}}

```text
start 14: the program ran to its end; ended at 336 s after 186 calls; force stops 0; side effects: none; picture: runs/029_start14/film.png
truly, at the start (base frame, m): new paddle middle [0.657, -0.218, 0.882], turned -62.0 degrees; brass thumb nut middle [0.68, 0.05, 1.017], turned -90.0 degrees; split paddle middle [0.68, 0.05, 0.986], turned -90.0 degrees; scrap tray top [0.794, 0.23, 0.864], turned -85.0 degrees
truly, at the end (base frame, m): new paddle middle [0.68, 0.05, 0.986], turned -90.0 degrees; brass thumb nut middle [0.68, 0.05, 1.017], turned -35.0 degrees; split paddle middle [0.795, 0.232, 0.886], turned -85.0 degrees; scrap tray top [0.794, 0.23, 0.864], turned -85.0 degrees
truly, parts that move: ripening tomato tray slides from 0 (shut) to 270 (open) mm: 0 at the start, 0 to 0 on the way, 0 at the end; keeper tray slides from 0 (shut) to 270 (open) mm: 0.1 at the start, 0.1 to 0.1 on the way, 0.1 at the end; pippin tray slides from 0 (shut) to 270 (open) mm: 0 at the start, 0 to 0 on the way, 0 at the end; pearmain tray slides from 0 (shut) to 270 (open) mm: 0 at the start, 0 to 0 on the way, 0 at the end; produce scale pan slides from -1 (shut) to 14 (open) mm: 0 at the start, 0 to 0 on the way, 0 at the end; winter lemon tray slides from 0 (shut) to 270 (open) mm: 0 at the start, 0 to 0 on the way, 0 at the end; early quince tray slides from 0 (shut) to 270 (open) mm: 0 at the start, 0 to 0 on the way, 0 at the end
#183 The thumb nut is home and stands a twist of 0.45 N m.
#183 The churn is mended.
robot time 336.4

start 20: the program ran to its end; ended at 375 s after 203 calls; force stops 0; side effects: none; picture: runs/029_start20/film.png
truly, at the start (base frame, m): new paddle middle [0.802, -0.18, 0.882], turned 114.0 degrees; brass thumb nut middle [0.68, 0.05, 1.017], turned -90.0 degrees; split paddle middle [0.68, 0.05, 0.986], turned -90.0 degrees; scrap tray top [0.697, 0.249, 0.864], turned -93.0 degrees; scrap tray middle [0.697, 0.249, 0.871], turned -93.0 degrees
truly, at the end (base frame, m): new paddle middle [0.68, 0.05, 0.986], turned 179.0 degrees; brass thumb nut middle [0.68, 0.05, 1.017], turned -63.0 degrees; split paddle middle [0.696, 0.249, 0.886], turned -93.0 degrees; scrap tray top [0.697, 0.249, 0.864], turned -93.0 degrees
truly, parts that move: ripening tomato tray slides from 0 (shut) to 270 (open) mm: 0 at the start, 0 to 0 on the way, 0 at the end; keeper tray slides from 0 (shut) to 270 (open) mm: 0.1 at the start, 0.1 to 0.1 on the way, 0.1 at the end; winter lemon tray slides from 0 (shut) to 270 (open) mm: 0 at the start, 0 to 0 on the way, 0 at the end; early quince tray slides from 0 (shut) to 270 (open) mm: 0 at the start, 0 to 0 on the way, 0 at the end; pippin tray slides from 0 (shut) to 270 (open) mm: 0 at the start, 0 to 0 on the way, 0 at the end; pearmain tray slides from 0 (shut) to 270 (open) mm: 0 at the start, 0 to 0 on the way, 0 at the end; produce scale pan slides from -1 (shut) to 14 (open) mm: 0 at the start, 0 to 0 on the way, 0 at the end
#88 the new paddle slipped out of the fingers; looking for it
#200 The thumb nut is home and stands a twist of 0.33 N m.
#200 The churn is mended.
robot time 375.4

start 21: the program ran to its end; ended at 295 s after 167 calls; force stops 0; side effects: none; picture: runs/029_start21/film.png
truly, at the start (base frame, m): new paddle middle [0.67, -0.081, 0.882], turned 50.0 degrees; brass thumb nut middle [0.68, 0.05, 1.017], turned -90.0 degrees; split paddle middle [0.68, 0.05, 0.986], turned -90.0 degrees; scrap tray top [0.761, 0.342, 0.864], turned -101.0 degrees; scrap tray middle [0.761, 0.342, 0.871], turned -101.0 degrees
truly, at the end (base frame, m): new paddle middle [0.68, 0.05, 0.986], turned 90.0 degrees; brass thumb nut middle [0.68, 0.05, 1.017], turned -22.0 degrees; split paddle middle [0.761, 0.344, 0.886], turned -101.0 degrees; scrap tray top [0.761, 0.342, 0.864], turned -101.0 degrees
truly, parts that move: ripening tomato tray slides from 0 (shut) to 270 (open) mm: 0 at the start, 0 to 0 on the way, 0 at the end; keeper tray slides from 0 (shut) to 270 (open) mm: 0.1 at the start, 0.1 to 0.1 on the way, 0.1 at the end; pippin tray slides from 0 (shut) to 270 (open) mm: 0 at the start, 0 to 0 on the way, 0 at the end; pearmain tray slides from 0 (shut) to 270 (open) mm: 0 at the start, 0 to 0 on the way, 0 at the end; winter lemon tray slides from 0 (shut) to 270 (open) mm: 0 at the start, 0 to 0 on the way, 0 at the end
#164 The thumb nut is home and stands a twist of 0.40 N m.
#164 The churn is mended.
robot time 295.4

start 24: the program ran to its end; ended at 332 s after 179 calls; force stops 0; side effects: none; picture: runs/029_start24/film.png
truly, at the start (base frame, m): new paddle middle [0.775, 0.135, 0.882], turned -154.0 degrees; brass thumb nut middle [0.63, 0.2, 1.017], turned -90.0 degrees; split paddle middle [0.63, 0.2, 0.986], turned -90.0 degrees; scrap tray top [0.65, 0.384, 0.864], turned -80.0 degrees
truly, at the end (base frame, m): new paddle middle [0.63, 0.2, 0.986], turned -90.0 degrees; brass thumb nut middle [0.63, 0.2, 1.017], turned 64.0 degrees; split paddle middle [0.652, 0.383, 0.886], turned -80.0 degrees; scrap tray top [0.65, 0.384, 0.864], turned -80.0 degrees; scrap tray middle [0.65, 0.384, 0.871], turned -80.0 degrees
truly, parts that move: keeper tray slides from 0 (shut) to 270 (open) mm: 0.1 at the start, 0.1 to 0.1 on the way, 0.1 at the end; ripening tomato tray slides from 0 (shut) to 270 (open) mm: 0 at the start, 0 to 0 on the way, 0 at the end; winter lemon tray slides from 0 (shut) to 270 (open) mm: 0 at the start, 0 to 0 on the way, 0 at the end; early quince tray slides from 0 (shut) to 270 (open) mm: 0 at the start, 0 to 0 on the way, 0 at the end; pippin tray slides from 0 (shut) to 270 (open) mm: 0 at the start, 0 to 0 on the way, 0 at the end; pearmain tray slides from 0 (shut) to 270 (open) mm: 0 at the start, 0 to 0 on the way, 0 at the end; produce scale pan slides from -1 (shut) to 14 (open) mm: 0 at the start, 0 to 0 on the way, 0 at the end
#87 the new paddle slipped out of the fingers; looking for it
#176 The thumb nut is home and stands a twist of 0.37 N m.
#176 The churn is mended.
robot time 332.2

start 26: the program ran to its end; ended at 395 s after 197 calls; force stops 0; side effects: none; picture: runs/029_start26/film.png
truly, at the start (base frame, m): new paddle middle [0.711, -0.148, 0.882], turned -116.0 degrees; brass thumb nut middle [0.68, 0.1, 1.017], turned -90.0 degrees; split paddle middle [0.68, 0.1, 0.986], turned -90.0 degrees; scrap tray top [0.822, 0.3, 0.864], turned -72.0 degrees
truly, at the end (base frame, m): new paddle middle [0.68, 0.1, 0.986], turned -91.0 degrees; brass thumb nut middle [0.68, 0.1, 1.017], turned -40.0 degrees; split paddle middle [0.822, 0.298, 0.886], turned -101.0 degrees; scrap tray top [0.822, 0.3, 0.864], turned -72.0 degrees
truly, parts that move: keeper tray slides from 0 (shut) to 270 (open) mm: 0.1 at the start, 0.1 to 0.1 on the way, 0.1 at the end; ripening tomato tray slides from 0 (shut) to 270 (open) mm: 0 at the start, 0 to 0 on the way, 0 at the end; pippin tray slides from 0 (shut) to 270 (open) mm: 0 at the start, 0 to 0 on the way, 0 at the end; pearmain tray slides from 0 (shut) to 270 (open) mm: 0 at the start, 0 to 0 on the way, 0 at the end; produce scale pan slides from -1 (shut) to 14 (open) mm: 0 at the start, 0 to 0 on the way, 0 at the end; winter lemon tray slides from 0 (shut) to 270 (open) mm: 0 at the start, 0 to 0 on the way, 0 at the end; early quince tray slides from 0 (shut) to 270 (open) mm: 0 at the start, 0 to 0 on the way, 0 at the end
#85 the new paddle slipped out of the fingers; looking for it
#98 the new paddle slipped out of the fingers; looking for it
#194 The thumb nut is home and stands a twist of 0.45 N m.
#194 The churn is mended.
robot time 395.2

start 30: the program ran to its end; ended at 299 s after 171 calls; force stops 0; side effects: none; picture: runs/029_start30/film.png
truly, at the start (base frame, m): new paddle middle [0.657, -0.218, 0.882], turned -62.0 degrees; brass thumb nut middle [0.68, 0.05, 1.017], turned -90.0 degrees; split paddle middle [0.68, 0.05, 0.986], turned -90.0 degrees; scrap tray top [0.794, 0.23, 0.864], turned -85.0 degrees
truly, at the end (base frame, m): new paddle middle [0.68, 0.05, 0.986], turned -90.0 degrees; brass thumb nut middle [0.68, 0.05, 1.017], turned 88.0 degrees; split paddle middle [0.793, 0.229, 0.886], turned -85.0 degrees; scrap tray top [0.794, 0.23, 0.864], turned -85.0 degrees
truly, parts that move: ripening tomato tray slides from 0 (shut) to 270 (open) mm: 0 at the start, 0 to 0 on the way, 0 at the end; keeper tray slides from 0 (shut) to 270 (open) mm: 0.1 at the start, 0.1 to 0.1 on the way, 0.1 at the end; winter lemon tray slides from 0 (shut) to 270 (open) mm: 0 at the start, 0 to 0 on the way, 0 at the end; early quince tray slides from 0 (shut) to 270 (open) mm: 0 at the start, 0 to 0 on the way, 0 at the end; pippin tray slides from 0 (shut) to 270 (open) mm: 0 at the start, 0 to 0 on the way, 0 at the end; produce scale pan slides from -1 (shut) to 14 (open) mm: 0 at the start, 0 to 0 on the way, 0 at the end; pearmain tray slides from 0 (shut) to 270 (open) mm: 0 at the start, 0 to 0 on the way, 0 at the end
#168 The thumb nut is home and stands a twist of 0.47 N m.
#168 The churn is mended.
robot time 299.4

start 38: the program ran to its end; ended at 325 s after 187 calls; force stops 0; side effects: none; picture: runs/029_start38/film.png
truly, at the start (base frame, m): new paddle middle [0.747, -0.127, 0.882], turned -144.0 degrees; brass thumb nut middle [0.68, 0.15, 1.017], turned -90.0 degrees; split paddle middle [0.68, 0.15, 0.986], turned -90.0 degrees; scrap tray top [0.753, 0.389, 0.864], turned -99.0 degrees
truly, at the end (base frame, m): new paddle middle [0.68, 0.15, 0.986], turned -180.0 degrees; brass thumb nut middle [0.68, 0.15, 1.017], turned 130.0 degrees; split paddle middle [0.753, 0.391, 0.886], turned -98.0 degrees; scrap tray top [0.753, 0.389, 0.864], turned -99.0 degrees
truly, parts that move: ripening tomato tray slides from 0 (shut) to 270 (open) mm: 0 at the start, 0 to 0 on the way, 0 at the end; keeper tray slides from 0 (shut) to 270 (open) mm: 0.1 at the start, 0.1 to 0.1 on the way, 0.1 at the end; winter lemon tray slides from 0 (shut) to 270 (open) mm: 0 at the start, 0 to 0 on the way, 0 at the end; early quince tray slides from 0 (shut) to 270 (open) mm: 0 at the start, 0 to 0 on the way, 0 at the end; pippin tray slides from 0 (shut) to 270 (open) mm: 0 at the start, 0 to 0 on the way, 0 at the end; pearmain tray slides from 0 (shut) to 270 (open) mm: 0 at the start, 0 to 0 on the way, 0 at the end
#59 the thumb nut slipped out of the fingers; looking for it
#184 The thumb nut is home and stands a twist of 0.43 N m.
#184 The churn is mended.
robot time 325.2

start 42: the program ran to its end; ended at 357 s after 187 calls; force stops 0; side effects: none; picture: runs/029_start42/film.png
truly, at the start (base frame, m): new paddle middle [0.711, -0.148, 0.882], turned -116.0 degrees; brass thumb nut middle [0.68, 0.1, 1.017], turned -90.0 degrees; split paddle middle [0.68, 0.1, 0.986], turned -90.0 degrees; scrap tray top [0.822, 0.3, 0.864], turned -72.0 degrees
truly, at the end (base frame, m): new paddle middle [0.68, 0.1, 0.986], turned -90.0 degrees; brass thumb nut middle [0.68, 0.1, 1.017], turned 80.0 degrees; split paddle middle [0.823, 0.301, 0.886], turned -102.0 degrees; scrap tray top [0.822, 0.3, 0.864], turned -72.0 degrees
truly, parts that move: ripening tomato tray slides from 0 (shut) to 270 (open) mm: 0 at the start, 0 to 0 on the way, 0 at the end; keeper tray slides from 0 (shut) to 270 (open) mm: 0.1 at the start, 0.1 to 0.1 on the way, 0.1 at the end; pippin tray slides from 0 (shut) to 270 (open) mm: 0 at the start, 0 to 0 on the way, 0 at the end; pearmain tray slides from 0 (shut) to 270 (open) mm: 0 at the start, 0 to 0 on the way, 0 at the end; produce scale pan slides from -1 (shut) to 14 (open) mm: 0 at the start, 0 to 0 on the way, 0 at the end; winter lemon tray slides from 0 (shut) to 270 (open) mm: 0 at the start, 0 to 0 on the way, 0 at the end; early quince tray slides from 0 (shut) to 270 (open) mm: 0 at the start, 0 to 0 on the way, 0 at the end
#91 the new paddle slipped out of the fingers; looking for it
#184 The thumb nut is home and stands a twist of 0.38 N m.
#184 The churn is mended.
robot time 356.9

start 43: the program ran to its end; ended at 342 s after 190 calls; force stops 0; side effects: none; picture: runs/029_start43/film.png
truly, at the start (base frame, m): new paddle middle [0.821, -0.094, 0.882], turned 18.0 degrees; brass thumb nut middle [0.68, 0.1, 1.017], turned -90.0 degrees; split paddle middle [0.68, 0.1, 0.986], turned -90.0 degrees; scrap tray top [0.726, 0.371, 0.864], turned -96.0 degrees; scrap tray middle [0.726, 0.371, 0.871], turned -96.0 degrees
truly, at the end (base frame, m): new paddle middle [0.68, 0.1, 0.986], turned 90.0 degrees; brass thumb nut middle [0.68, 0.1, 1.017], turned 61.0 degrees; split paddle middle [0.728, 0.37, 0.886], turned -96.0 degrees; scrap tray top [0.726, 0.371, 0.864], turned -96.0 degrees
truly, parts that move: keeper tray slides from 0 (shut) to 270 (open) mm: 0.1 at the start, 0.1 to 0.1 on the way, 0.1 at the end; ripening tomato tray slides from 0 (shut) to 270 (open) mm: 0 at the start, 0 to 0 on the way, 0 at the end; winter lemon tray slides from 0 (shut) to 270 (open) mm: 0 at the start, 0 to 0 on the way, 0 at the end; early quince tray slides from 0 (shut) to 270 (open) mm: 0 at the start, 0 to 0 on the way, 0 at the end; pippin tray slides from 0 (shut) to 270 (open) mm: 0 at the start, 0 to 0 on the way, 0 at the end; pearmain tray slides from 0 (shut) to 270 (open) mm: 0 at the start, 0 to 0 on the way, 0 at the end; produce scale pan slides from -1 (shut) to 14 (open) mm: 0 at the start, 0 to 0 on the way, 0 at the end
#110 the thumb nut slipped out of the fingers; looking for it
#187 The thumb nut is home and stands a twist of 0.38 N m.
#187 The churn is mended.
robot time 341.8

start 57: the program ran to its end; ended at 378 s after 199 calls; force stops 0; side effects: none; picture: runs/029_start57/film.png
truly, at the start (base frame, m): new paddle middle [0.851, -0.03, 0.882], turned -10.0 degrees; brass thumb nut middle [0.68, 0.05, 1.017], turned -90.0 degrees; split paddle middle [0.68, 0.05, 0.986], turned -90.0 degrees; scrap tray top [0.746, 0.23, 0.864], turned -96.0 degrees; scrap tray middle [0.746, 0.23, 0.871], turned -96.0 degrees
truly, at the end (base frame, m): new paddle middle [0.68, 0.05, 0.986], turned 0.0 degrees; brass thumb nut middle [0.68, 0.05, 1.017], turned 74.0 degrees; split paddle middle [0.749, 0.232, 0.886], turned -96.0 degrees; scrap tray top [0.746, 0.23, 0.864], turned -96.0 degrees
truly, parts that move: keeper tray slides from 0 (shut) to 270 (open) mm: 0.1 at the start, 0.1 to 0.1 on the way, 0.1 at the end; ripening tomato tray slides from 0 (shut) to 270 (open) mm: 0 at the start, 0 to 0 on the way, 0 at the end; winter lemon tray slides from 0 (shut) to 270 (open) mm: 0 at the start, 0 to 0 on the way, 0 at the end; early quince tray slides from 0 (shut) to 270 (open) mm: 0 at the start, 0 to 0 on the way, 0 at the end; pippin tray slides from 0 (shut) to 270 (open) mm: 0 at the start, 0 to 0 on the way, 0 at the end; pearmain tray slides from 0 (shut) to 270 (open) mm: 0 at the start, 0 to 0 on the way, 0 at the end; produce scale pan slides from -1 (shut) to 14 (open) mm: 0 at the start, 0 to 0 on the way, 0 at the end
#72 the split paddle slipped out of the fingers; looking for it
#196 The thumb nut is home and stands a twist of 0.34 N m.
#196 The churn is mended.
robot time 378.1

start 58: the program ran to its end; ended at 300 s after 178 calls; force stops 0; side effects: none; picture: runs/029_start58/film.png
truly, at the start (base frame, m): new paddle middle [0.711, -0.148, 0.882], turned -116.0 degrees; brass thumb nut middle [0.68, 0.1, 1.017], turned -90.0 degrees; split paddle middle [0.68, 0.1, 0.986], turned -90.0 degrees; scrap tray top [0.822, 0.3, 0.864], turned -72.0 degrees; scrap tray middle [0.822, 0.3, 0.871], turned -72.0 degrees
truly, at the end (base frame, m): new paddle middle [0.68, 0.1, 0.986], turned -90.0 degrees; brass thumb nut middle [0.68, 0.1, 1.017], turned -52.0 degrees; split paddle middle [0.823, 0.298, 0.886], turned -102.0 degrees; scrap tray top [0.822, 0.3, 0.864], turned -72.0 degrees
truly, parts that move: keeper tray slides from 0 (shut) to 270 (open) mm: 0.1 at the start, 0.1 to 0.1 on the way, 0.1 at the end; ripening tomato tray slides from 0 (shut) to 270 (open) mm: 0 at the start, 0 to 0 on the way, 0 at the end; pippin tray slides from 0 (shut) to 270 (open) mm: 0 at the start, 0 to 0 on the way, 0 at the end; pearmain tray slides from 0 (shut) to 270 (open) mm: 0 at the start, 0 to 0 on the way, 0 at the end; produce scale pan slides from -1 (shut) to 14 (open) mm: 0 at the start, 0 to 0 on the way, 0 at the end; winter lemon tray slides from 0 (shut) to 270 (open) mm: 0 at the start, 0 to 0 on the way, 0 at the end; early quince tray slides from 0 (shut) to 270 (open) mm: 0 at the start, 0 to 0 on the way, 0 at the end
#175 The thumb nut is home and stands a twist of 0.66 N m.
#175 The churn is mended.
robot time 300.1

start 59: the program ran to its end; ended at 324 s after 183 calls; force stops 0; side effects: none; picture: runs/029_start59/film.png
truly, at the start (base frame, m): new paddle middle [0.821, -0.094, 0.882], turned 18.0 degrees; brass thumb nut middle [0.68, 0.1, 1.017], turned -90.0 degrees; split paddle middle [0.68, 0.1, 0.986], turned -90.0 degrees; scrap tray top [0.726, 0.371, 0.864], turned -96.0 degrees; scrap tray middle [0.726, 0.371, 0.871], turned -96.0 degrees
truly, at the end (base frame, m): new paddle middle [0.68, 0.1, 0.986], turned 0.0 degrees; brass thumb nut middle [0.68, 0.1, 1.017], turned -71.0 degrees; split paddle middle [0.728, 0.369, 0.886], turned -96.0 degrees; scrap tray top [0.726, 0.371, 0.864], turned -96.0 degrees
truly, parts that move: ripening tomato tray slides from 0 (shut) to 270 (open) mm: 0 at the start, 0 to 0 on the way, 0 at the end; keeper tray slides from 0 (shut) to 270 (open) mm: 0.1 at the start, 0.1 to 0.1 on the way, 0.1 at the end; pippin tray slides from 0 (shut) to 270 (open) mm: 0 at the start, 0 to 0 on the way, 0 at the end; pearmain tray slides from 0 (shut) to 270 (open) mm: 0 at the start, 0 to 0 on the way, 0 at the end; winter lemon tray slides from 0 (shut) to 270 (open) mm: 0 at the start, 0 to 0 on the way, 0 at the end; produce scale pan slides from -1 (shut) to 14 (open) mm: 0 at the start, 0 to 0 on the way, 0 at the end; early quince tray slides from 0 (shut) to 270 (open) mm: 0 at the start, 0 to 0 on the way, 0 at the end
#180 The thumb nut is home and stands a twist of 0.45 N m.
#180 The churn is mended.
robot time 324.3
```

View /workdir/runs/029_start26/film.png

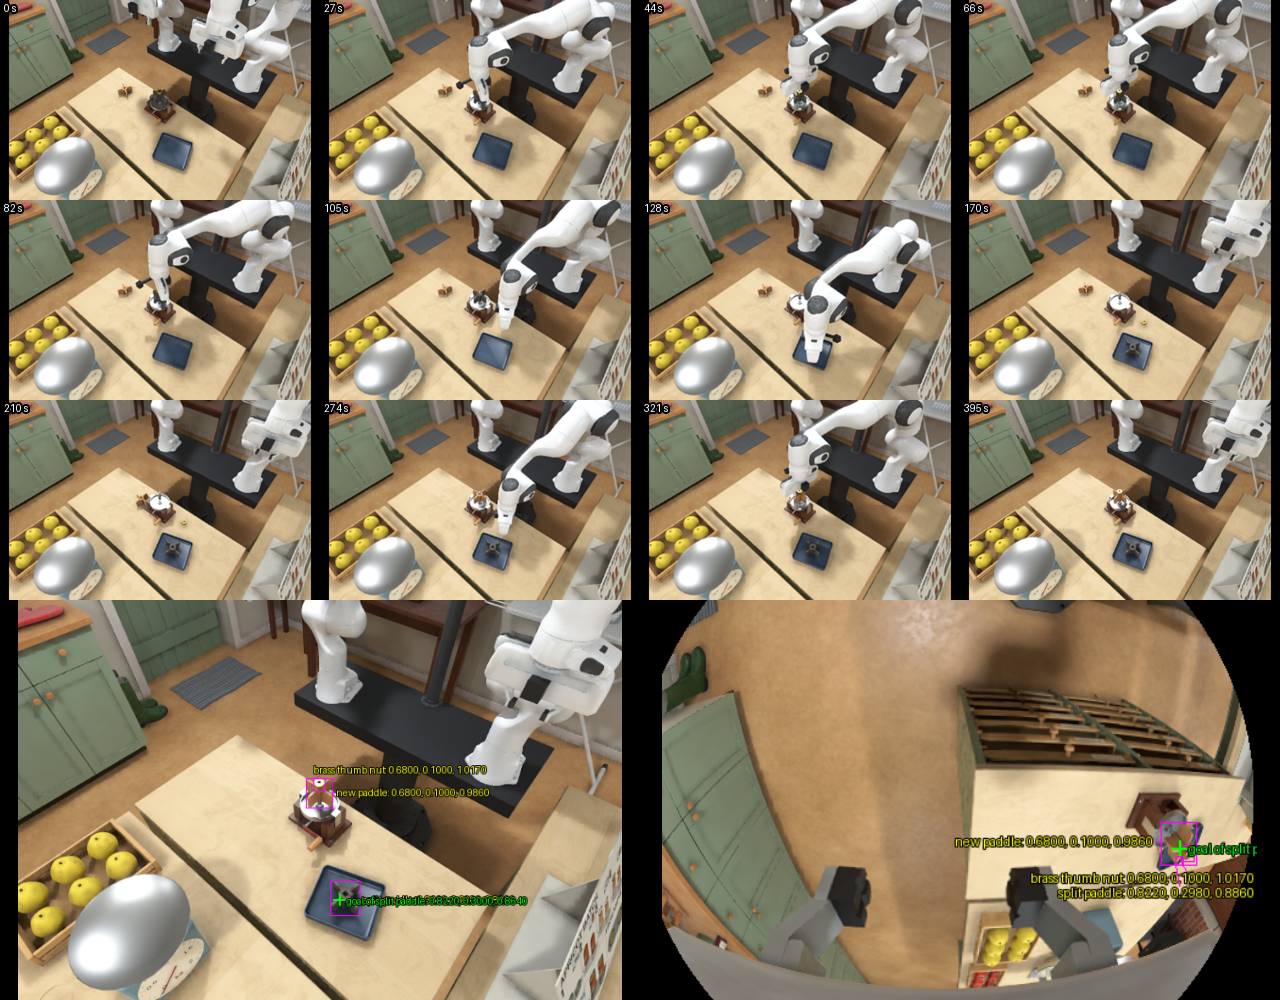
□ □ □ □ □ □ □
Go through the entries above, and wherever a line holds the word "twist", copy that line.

#183 The thumb nut is home and stands a twist of 0.45 N m.
#200 The thumb nut is home and stands a twist of 0.33 N m.
#164 The thumb nut is home and stands a twist of 0.40 N m.
#176 The thumb nut is home and stands a twist of 0.37 N m.
#194 The thumb nut is home and stands a twist of 0.45 N m.
#168 The thumb nut is home and stands a twist of 0.47 N m.
#184 The thumb nut is home and stands a twist of 0.43 N m.
#184 The thumb nut is home and stands a twist of 0.38 N m.
#187 The thumb nut is home and stands a twist of 0.38 N m.
#196 The thumb nut is home and stands a twist of 0.34 N m.
#175 The thumb nut is home and stands a twist of 0.66 N m.
#180 The thumb nut is home and stands a twist of 0.45 N m.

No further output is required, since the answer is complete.